Family Medicine

Reasons you should have family Doctor

If you have a medical need — sudden flu symptoms, nagging back pain, an unexpected rash — who is your first point of contact?

A family physician can be the right answer for most healthcare situations.

1) Family physicians are passionate about treating the whole person.
Family medicine’s goal is to nurture an ongoing, patient-centered relationship that emphasizes individualized, integrated care over the entire lifespan of the patient. If you select a doctor that meshes well with your personality, you’ve got a supportive friend for life.
Family doctors follow your life cycle starting from treating toddlers, caring for teens and people in their 20s, treating middle-aged adults, retirees and people well into their 90s; Family doctors often see these same patients for years or even decades.
That’s typical of family practitioners. Because family doctors treat a wide range of conditions, they can be your primary care physicians at any point in your life. In the long term, that means you can build a lasting relationship with a family physician.

2) Family physicians can handle all of your preventative care needs.
You might have your first gynecological visit with your family physician and continue on with annual wellness exams through the years. Family physicians can help with premenstrual syndrome diagnosis and treatment and fertility counseling. In addition to handling your immunizations and blood and diagnostic tests, your family physician can offer personalized counseling to support your healthy lifestyle.

3) Family physicians are not limited to a particular organ or disease.
Family physicians are the only specialists qualified to treat almost all medical conditions and provide comprehensive and preventative health care for people of all ages– from infants to the elderly. They might give a toddler an immunization, and in the next appointment counsel a geriatric patient about the importance of age-related nutritional needs.

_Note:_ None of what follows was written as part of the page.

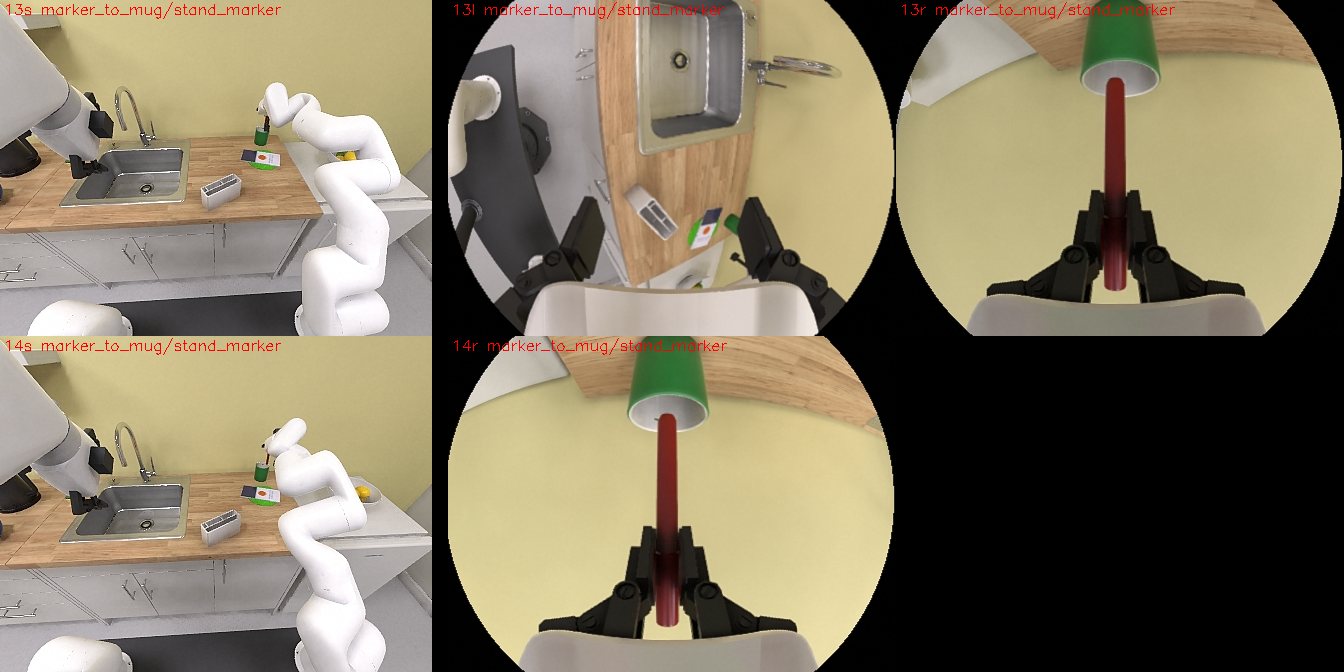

4) Family physicians receive extensive medical training.
After graduating from medical school, family physicians complete a three-year residency program in which they receive training in six major medical areas: pediatrics, obstetrics and gynecology, internal medicine, psychiatry and neurology, surgery, and community medicine. Some go on to receive instruction in other areas including emergency medicine, ophthalmology, radiology, orthopedics, and urology.

5) Family physicians manage chronic illness.
Cancer, stroke, heart disease, asthma, and diabetes—family physicians provide ongoing and personalized care for all of our most serious chronic, degenerative diseases.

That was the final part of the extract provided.